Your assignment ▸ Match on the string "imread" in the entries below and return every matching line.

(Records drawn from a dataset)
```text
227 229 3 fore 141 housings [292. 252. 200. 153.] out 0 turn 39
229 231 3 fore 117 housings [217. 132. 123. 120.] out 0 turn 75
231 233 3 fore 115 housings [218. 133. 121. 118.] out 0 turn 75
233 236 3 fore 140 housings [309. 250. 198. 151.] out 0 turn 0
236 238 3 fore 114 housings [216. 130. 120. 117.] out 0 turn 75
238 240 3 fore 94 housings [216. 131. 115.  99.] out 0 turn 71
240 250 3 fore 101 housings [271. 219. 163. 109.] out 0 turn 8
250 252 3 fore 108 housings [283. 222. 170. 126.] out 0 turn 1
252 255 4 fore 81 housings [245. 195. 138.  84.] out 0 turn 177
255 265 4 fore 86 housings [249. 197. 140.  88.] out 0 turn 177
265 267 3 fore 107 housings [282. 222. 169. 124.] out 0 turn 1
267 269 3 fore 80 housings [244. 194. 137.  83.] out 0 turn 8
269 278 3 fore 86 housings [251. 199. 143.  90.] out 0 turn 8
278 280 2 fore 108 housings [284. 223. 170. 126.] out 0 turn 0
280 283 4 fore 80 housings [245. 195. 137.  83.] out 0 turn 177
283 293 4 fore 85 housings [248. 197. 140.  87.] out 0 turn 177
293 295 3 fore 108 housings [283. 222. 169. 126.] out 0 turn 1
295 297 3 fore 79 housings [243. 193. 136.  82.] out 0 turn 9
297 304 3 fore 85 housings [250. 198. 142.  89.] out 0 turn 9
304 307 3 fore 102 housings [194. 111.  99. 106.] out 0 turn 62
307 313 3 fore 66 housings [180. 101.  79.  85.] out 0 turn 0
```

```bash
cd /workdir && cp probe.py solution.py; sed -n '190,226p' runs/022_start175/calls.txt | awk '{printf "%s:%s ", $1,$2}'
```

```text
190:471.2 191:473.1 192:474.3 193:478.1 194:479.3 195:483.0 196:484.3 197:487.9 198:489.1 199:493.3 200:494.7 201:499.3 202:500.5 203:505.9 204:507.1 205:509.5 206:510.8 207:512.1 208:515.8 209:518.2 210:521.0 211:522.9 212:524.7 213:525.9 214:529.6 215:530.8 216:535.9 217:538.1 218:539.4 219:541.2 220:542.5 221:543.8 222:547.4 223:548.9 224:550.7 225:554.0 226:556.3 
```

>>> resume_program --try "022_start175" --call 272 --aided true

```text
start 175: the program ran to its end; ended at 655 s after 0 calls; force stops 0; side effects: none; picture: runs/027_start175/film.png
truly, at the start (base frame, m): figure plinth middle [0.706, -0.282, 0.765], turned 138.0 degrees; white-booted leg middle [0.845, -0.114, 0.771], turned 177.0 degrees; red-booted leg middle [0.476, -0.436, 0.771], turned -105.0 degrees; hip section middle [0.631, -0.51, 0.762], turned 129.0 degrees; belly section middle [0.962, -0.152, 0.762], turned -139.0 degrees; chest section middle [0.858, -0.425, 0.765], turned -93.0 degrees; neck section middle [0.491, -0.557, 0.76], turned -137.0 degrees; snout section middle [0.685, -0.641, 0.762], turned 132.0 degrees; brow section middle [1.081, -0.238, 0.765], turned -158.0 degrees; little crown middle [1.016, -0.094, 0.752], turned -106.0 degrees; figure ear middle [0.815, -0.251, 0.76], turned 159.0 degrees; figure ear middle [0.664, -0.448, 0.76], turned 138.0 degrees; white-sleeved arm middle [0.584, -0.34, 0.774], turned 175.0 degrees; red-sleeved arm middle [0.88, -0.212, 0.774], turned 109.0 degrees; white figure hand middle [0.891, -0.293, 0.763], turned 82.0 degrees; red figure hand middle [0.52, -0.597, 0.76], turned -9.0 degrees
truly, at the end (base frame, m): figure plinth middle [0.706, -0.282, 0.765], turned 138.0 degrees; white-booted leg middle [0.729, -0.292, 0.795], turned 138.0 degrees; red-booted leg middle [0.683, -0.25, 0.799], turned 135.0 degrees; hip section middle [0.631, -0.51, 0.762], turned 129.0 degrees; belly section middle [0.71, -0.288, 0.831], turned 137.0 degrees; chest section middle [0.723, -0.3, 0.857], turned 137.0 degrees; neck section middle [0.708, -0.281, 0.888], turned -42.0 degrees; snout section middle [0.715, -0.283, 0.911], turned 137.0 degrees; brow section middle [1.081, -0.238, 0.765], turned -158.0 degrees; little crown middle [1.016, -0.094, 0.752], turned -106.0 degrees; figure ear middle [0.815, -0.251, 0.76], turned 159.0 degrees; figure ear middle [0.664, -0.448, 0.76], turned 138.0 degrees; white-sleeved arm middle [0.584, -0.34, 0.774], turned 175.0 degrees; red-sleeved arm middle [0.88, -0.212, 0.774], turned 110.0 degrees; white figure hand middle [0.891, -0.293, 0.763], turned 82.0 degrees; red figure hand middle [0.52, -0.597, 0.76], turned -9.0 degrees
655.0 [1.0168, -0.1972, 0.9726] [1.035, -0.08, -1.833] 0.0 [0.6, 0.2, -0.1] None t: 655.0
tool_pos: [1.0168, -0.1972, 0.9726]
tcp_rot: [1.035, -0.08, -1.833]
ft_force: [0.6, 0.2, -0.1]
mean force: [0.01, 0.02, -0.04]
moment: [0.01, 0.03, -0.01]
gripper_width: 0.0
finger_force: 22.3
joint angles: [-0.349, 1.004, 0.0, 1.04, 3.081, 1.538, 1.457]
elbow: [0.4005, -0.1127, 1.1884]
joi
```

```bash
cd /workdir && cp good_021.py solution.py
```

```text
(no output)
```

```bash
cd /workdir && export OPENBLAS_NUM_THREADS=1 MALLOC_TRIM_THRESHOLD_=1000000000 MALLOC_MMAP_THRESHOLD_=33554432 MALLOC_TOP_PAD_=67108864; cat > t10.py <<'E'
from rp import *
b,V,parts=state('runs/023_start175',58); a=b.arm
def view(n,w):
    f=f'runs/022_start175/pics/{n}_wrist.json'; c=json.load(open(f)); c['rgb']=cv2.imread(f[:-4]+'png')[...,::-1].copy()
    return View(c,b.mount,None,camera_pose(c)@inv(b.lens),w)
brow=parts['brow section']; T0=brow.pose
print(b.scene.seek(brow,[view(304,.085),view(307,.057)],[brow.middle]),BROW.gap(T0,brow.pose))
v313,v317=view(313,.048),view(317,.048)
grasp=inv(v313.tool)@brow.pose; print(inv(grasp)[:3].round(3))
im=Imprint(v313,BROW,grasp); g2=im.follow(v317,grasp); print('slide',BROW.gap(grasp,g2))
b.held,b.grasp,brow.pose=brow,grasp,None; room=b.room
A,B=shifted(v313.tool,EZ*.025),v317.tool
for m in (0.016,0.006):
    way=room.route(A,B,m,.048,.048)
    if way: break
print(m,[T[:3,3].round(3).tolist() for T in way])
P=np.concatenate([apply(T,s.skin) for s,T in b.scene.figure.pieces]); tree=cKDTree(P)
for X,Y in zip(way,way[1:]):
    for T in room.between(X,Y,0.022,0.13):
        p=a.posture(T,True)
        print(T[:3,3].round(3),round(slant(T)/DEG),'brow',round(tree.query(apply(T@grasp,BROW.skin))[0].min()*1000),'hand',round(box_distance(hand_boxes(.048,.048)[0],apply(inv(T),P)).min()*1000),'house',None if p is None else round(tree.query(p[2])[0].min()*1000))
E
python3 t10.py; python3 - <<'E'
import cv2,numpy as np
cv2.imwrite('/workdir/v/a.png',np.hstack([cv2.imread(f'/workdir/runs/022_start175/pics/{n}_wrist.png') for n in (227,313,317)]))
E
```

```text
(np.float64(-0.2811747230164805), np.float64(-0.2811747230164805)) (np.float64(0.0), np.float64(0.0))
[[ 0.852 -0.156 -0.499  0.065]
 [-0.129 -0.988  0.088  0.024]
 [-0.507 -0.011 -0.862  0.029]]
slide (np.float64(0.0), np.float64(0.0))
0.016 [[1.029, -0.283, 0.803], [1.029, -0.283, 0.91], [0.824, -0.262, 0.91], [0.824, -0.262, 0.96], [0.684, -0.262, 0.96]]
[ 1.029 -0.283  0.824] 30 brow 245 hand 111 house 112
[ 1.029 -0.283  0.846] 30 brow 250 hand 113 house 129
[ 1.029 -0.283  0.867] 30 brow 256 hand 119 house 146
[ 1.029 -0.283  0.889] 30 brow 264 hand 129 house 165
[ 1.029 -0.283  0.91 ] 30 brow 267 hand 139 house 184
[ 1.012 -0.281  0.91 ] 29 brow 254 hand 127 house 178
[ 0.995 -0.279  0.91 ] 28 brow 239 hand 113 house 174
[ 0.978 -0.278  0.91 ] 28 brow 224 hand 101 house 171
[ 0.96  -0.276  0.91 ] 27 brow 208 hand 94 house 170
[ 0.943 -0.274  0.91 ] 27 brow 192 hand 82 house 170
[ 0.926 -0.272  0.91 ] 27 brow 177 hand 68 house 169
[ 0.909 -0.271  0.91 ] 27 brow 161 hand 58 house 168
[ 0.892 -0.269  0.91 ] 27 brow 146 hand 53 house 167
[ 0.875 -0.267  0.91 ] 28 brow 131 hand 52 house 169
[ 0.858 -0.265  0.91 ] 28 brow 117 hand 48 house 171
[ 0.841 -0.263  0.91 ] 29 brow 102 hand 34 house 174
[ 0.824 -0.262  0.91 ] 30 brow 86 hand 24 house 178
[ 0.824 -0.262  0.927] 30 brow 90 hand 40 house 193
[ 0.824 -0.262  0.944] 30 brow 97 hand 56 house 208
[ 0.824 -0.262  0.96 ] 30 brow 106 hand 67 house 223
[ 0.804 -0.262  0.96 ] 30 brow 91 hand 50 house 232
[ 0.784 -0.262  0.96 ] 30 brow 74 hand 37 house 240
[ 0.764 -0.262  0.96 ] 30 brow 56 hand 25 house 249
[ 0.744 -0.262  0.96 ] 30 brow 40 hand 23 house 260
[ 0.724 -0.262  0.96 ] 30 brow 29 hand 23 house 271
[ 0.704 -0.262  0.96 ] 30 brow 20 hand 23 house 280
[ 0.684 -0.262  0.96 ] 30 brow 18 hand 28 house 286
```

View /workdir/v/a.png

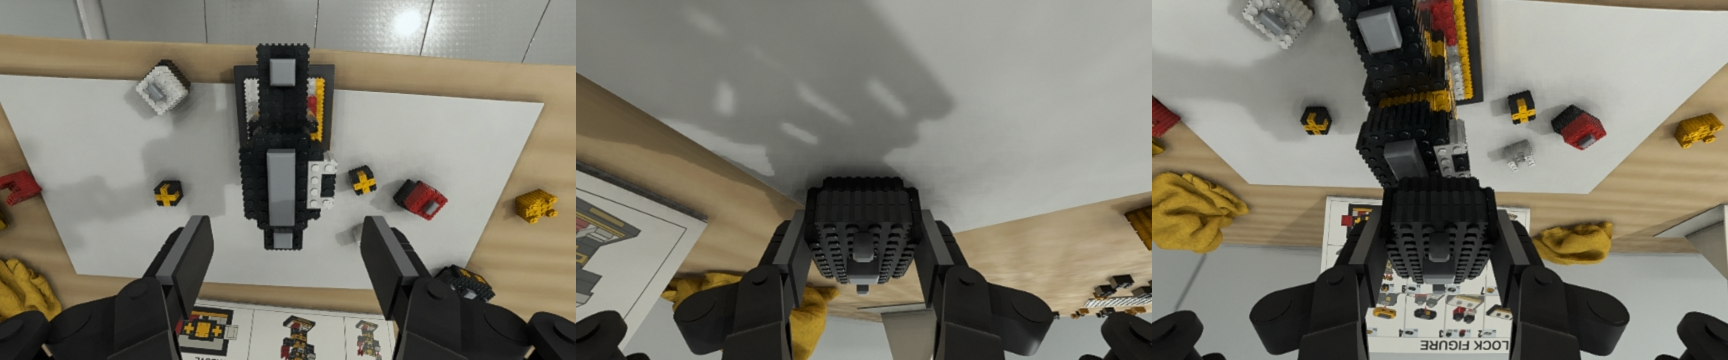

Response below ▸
    f=f'runs/022_start175/pics/{n}_wrist.json'; c=json.load(open(f)); c['rgb']=cv2.imread(f[:-4]+'png')[...,::-1].copy()
cv2.imwrite('/workdir/v/a.png',np.hstack([cv2.imread(f'/workdir/runs/022_start175/pics/{n}_wrist.png') for n in (227,313,317)]))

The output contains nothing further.